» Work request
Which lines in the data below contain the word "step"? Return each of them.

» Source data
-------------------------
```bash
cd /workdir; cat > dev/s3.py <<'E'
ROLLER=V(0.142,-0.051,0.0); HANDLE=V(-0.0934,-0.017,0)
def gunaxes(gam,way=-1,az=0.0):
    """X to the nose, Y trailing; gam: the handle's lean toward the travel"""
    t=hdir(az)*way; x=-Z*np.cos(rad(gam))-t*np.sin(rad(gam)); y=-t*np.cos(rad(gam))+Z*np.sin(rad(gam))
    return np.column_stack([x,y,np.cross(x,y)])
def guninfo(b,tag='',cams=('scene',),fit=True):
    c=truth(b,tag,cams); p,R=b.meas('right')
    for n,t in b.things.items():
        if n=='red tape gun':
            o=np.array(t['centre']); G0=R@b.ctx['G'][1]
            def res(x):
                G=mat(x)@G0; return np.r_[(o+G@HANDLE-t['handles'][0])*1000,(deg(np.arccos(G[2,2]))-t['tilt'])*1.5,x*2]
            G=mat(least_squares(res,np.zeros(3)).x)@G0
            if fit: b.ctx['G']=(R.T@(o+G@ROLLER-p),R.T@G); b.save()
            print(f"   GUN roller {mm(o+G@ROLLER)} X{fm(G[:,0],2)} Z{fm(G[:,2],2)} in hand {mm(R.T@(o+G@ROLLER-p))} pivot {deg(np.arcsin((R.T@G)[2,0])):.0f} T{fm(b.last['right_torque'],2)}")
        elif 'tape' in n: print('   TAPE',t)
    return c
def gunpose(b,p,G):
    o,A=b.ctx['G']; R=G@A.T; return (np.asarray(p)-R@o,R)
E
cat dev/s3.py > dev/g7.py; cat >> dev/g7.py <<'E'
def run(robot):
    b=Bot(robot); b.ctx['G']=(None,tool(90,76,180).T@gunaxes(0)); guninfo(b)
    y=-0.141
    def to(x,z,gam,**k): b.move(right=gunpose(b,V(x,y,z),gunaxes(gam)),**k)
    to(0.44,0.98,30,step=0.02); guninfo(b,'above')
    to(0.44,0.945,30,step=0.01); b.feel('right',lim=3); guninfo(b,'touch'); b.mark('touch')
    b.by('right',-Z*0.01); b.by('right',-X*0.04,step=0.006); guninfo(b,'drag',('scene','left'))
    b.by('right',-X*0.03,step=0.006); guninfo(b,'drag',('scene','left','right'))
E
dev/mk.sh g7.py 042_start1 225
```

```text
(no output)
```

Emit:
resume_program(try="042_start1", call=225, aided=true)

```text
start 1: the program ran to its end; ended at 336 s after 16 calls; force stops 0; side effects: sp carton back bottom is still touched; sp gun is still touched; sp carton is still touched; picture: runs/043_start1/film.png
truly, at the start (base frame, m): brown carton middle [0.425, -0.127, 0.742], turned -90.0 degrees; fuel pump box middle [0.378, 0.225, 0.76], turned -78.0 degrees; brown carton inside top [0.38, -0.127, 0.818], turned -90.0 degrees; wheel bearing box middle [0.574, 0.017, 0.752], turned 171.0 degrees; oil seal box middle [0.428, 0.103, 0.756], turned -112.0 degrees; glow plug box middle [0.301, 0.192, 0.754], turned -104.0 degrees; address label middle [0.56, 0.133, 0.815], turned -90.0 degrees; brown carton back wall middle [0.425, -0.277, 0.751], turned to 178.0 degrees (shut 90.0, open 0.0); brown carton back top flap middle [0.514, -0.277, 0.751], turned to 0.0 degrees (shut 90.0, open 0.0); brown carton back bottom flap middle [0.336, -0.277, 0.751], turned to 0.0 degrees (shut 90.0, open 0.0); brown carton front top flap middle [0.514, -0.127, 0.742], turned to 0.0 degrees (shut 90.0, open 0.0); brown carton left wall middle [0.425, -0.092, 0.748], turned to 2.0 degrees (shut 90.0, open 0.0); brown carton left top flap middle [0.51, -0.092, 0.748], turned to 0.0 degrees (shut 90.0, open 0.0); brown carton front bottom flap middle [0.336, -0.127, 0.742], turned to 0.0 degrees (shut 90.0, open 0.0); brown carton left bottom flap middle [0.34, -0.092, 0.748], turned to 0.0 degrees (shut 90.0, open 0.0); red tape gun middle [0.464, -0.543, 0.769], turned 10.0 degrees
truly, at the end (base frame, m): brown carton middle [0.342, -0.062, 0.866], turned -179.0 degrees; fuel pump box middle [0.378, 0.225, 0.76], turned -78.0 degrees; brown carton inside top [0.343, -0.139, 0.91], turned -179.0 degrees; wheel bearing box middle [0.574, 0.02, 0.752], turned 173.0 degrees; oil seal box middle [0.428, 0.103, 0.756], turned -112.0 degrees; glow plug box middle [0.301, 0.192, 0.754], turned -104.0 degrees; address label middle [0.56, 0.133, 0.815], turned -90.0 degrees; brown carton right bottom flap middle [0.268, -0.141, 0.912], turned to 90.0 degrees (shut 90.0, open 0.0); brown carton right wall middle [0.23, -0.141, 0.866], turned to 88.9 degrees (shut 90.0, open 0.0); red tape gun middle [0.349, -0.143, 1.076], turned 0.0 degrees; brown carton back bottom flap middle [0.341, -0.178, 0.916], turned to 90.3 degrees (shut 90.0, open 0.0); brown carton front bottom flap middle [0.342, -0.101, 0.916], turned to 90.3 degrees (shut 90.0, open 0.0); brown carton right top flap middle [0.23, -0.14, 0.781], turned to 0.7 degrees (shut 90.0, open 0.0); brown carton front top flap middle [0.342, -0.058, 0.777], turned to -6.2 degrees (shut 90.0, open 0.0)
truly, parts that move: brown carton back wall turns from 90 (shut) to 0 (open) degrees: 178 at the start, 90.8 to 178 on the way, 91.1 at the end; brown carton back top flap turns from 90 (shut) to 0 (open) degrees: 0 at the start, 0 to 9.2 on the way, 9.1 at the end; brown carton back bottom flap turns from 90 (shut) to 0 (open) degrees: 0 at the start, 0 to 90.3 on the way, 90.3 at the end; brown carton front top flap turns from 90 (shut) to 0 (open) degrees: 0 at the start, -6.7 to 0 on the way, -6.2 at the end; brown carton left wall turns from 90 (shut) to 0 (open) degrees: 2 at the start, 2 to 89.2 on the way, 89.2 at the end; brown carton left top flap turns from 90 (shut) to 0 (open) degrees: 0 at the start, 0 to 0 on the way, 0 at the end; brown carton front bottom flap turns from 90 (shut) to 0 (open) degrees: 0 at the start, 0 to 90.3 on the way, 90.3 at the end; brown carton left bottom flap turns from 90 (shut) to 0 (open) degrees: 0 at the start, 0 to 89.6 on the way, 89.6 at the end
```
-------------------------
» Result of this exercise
    to(0.44,0.98,30,step=0.02); guninfo(b,'above')
    to(0.44,0.945,30,step=0.01); b.feel('right',lim=3); guninfo(b,'touch'); b.mark('touch')
    b.by('right',-Z*0.01); b.by('right',-X*0.04,step=0.006); guninfo(b,'drag',('scene','left'))
    b.by('right',-X*0.03,step=0.006); guninfo(b,'drag',('scene','left','right'))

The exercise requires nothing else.